As far as tuning... that's really a dark and scary area. You can spend days trying out different combinations of wood and dimensions and still not change the sound enough to matter. There are ways of making tonal adjustments when you're done with the cabinet, adding baffles or insulation.

In short, just build the cabinet to the size you want. A good sounding speaker will sound good in even the crappiest of cabs. I have a friend that verified that the hard way. *SHUDDER*

Paul Marossy

I personally don't think the dimensions of the cabinet are that critical. For a 1x12 cab, 18"x18"x10" or 12" seems to be a good size, IMO. Most guitar speaker cabs aren't ported, and you can adjust the bass response some by using some fiberglass batting inside the cabinet. Where cabinet size and design seems to matter most is in subwoofers. Besides, it's hard to find full specs on guitar speakers to do a formal speaker cab design...

phat-ass

Dimensions of a closed back cabinet can actually have a big influence on the sound of the speakers. And, by the way, Eminence gives out all of the parameters for their drivers.

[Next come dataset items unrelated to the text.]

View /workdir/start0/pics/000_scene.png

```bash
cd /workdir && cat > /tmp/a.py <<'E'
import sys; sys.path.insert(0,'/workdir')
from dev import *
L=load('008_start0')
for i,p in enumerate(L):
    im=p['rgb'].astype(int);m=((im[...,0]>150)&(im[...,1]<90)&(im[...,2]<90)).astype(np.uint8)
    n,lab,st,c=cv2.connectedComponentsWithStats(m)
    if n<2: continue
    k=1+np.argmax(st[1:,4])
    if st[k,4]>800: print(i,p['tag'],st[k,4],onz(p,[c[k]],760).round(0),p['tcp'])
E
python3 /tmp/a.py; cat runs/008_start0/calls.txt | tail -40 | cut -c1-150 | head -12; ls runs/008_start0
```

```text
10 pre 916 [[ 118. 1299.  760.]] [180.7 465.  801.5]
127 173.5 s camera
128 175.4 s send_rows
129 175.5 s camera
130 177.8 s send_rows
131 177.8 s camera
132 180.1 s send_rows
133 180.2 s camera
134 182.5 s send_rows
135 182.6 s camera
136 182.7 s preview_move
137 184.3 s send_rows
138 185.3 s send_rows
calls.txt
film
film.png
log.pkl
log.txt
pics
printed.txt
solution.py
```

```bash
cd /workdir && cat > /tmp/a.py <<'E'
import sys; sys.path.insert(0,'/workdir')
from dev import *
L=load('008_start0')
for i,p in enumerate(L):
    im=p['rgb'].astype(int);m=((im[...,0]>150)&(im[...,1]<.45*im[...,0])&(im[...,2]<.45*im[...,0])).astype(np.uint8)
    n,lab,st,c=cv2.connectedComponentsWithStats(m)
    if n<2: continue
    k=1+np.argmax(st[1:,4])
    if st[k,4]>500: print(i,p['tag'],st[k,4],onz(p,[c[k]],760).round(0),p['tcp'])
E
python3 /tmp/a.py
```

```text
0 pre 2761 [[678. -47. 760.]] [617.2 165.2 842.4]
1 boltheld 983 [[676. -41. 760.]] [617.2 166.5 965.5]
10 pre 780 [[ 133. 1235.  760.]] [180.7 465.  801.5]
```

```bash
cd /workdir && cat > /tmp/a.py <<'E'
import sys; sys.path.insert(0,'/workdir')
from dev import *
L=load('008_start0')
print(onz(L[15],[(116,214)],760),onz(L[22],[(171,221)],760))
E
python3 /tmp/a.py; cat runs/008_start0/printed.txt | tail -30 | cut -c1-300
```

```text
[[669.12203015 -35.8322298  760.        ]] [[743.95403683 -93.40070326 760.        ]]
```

Let me know what you think of the Black Powders. I'm really curious about those.

phat

Paul Marossy

That's cool. Most speaker manfacturers seem to only give you wattage and impedance ratings....

petemoore

Bigger is better, except that they're bigger for the amount of load they can handle. This is cone area ratio to closed box size, the larger the facia [soundboard] the better the wave tends not to just shoot around the side of the cabinet, and dude built a large 4x12 sizer with 2x 12's [JBL] in it and this sound different and great, as did the 'ratio oversize' Fender cab 4x12 with 2x12's soundboard 'n Jensens.
 The CC's of the chamber [volume] matters much to the bass as you get small-ish, less bass response and definition. The shape matters less, but does sound different when a deep cab is next to a wider/taller  thin one.
 For 'safety's' sake, going slightly thick on the wood you don't have to worry about rattles durability and resonances, though building from thinner or 'tuned' woods is part of the Marshall or Fender [old type] projection sound, making from thinner woods that actually have a controlled [that's the trick werd] resonance produces cool stuff, but yer basic 'brick style' does a find job projecting IMO, just different.
 Dude built a 4x12 from 3/4's plywood [brick style], sounds very great, he used basic Marshall bottom sizing template, 15' depth tho, quite the nice cab, a little heavier..he knows his way around his wood shop, built a straigt front cab.
 I think 2x12's sound really great in a slightly oversize [volume] closed cab...gets a little more out of them but remeber if you're the one that has to move it...think about: shape it to your car trunk or back seat, my amps and guitars like to hide in the trunk sometimes.
 Packing with insulation or other material dampens bass response and changes resonances, I've seen cabs packed almost tight with it, VOX used carpet padding? stapled around the inside.
Convention creates following, following creates convention.